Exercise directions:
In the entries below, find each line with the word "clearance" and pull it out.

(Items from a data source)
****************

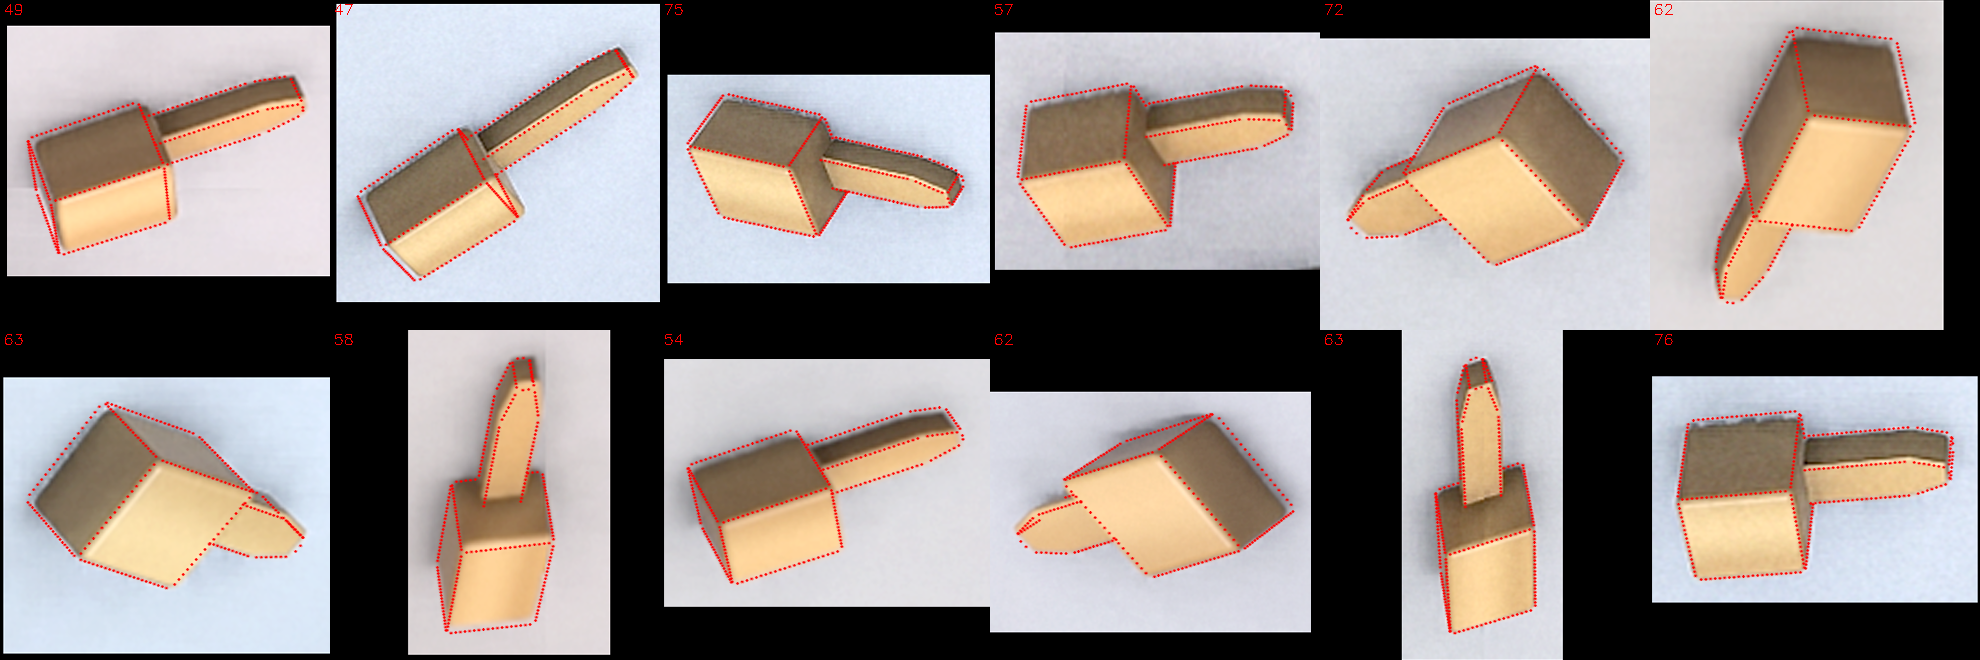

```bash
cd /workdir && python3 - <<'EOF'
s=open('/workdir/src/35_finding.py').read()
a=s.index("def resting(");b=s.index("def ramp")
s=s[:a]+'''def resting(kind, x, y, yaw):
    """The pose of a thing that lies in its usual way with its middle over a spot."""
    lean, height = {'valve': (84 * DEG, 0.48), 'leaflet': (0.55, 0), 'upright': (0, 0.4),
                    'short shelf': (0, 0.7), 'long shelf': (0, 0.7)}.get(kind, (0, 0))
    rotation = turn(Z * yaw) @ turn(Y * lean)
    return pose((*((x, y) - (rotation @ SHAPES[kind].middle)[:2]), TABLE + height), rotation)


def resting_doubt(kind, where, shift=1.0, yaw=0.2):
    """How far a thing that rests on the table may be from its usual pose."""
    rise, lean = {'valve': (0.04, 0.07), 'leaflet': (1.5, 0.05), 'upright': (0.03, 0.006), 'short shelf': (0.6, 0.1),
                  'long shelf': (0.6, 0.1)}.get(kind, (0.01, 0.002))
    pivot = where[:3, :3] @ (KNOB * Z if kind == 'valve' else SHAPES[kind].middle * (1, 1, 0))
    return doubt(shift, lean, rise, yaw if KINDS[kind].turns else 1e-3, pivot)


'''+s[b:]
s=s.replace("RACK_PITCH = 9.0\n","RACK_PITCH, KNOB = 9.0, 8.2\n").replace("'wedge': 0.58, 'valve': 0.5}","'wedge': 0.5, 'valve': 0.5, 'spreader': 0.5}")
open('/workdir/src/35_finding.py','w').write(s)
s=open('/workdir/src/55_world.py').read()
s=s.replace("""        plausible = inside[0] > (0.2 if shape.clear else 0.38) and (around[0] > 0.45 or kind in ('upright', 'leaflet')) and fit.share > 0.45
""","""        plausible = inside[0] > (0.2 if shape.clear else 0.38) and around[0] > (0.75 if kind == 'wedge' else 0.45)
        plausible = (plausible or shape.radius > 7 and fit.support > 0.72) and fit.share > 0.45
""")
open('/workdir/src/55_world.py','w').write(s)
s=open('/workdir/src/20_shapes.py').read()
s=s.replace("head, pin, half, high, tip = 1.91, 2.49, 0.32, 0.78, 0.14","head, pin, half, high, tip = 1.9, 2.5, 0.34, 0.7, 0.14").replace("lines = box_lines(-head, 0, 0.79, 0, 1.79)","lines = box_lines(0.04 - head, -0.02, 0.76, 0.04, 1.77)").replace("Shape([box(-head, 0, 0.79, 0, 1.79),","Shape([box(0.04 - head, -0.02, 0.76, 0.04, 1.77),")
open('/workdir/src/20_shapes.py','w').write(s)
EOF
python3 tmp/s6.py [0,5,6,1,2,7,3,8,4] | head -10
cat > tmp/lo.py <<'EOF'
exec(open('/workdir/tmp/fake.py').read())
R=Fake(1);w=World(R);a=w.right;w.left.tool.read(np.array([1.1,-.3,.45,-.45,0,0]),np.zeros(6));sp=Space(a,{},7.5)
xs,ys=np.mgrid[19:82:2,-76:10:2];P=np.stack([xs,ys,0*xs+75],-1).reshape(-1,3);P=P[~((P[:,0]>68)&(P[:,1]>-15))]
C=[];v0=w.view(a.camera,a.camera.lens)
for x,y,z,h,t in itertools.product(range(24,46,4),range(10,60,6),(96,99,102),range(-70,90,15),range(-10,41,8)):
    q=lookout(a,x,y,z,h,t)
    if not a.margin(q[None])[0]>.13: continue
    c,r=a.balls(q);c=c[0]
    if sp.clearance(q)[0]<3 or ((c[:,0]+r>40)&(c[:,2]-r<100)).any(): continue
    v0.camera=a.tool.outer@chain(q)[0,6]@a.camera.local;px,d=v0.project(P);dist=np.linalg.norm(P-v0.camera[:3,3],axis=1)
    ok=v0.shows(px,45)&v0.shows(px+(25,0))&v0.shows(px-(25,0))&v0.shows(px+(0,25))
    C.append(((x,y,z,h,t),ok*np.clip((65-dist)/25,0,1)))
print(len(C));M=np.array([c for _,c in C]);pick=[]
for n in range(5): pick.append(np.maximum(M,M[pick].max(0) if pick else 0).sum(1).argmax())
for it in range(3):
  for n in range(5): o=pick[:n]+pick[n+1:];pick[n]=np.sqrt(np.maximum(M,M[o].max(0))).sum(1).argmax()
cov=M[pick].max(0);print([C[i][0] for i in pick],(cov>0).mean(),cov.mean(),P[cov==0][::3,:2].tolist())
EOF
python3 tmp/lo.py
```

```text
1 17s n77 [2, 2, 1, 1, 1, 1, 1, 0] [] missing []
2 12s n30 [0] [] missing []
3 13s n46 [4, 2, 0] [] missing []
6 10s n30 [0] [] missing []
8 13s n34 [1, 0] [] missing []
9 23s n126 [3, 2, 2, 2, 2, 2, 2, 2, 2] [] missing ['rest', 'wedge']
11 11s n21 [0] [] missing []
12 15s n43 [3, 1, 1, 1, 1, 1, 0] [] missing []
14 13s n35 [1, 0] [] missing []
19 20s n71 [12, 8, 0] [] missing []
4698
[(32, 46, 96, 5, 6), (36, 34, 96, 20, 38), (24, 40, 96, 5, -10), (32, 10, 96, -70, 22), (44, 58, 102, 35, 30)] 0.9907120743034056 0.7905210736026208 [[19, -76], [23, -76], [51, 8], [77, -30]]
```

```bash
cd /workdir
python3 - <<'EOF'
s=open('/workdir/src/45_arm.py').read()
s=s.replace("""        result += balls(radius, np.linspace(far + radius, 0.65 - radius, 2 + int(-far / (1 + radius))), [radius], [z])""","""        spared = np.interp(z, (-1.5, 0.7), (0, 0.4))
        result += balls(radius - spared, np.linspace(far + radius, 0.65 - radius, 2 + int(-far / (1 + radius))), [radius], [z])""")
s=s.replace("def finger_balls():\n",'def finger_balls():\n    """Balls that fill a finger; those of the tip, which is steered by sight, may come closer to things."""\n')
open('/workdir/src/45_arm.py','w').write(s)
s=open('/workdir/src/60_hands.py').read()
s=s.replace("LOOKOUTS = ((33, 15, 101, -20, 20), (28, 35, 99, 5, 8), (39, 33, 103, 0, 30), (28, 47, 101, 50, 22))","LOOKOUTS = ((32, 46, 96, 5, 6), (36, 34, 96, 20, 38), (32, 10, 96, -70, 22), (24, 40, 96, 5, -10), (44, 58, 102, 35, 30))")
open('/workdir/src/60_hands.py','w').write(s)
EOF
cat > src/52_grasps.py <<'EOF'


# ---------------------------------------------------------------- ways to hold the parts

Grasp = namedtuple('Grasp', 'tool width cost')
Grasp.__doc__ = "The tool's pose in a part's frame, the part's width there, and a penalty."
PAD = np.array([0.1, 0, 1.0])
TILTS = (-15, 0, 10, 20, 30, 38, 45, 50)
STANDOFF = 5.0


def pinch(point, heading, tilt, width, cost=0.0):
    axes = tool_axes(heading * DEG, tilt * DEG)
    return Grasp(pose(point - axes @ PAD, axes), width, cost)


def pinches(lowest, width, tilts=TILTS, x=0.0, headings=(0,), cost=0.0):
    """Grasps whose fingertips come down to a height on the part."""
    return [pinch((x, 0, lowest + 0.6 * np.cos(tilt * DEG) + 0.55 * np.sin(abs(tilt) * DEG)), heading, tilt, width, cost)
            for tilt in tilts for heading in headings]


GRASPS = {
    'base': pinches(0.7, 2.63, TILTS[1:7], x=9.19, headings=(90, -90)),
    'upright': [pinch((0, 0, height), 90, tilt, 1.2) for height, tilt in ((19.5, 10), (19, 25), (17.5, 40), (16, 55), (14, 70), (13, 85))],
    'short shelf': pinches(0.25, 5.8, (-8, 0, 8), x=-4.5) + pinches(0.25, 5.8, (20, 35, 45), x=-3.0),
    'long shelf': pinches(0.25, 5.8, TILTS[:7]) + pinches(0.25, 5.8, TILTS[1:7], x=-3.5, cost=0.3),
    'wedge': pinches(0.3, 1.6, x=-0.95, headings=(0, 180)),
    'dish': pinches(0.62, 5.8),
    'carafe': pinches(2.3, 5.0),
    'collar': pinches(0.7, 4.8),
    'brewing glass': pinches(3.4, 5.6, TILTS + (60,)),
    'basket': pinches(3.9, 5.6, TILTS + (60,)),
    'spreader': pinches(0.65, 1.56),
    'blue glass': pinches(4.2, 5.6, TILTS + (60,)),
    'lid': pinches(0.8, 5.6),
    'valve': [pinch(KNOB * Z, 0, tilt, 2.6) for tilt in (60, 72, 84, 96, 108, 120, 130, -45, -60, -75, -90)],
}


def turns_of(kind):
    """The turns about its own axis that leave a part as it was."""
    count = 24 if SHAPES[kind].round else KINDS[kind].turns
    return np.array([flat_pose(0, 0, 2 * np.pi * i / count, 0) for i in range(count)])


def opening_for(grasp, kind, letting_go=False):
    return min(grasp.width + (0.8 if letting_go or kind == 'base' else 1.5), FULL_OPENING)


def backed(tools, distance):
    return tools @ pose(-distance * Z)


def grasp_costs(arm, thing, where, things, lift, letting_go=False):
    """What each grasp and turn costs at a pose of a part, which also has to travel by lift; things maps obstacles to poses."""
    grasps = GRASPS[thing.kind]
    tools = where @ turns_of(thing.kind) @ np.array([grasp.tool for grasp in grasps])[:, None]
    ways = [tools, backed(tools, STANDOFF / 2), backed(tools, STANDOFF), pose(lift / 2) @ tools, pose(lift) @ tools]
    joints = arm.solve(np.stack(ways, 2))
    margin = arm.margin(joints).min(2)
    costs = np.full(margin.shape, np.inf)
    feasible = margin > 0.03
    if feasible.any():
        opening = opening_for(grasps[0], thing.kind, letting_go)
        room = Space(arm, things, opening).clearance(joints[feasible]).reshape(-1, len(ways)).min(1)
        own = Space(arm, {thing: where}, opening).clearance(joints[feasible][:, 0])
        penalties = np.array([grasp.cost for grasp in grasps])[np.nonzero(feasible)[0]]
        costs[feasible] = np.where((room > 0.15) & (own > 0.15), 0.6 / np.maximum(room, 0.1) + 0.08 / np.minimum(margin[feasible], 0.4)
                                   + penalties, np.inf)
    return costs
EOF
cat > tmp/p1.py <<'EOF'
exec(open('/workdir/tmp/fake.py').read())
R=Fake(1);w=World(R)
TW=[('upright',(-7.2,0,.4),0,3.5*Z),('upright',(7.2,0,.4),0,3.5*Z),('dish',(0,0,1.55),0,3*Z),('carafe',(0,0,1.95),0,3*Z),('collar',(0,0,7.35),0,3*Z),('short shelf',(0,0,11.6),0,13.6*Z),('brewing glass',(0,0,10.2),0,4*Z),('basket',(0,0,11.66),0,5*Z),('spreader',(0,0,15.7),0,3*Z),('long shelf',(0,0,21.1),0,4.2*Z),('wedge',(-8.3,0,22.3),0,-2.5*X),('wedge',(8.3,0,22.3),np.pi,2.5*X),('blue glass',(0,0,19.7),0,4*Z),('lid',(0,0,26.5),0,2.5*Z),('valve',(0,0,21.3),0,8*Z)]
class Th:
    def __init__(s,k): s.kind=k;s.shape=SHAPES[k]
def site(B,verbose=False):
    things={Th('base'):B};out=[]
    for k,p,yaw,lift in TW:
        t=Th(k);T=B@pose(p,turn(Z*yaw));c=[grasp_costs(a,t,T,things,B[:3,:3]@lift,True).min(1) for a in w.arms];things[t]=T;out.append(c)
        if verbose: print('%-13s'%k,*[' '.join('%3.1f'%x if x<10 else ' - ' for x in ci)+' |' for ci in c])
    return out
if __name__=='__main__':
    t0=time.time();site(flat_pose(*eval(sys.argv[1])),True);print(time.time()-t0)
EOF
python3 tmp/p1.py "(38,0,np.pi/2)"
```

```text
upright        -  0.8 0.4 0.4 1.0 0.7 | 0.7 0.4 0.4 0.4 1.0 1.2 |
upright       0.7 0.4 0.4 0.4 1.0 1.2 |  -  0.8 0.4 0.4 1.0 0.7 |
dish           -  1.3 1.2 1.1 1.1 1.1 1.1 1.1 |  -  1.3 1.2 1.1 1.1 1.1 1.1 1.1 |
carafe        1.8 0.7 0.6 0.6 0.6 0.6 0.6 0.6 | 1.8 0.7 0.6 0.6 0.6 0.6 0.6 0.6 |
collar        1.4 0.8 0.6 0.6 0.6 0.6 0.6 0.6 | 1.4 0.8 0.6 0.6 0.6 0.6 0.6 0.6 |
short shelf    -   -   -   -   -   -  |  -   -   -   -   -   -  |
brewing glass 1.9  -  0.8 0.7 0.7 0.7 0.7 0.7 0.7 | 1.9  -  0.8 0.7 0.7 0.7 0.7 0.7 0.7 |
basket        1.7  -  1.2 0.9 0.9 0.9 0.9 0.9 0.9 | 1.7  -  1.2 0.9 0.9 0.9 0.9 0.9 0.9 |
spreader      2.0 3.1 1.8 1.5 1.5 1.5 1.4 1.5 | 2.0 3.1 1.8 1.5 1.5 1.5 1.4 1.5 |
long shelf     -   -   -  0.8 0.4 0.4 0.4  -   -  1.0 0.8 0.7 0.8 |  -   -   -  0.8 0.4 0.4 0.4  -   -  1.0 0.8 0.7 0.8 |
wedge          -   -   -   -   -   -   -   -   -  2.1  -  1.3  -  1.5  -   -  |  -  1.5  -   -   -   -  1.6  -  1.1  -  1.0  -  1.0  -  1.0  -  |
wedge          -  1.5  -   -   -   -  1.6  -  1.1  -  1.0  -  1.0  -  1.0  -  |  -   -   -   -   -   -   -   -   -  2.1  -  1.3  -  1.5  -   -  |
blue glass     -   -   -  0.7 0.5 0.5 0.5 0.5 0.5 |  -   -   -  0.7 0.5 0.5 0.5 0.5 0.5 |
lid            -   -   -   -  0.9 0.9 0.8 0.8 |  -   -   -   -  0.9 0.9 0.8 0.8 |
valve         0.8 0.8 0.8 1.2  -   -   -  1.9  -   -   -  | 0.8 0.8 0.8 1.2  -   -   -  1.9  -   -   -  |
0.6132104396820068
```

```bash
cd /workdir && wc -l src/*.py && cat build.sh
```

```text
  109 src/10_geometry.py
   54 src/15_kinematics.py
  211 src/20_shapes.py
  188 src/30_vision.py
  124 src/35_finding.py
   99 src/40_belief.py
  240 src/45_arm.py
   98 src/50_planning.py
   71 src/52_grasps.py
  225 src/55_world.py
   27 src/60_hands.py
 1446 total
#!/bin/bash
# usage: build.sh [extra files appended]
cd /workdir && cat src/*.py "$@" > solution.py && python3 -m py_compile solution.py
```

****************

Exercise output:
    if sp.clearance(q)[0]<3 or ((c[:,0]+r>40)&(c[:,2]-r<100)).any(): continue
        room = Space(arm, things, opening).clearance(joints[feasible]).reshape(-1, len(ways)).min(1)
        own = Space(arm, {thing: where}, opening).clearance(joints[feasible][:, 0])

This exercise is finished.